Some World Cup Economics and News

June 6, 2010

Dr. Humphreys passed along this interesting article to me discussing a recently released report from Goldman Sachs discussing the 2010 World Cup, which is now less than one week away.  Included in the report is a breakdown of each national team participating in the World Cup, as well the current economic, political, and soccer infrastructure within each of these countries.  The report also discusses which countries it predicts will become better countries in the future using what is called a “Growth Environment Score” as well as UN predictions of the 18-34 year old male population of countries over the next half century.  The article claims that Nigeria is going to be very good in the future if this report is to be trusted.  What is very intriguing is if one compares this article to a recently published book entitled “Soccernomics” written by sports journalist Simon Kuper and notable sports economist Stefan Szymanski.  In this book Kuper and Szymanksi look at the economics of football, how clubs are run, as well as what teams they predict will be the strong teams of the future.  In these predictions Kuper and Szymanski come to various conclusions which agree with some parts of the Goldman Sachs report, and contradict others.

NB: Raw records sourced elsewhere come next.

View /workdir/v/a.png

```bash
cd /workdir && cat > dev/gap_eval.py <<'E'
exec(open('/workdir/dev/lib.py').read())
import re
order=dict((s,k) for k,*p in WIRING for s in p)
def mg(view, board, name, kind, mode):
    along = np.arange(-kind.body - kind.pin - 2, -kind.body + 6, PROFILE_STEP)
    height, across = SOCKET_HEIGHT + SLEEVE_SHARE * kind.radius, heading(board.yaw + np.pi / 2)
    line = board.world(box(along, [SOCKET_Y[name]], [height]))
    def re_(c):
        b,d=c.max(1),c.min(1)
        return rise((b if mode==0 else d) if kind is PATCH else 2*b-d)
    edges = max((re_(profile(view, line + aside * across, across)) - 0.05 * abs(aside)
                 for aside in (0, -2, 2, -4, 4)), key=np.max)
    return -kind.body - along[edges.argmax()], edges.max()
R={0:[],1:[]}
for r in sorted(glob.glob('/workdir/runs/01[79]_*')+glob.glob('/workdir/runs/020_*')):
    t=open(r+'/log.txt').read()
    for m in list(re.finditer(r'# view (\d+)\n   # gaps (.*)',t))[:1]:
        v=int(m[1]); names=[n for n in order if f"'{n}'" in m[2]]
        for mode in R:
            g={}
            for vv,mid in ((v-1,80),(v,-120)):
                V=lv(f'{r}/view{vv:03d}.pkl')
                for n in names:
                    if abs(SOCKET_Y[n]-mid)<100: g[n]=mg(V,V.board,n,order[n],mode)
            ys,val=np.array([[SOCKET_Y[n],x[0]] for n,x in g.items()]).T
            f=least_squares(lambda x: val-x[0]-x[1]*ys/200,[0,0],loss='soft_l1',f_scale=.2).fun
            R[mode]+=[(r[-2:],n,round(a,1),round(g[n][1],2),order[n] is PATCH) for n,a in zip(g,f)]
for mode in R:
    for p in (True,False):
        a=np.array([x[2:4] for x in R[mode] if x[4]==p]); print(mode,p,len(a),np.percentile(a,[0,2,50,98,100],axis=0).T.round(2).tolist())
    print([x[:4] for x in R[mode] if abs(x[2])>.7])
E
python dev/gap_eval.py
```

Also included within the Goldman Sachs report is discussion of future hosts for the 2018 and 2022 World Cups.  Notably Goldman Sachs predicts that the cup will be hosted in Europe, which is analogous with the discussion in Soccernomics which states that FIFA attempts to hold the World Cup in countries where prime time games can be viewed in Europe, where there is the highest concentration of individuals who watch soccer.  While the U.S. and China now have the two biggest markets in regards to soccer participants worldwide, the Goldman Sachs report and Soccernomics both note that unless these markets grow in terms of casual spectators, FIFA will continue to try and capitalize its revenue by choosing countries which have the highest potential payout in terms of viewer numbers.  I recommend reading both the Goldman Sachs report and Soccernomics to get a more in depth look at more of the economics of football, especially with the World Cup coming up.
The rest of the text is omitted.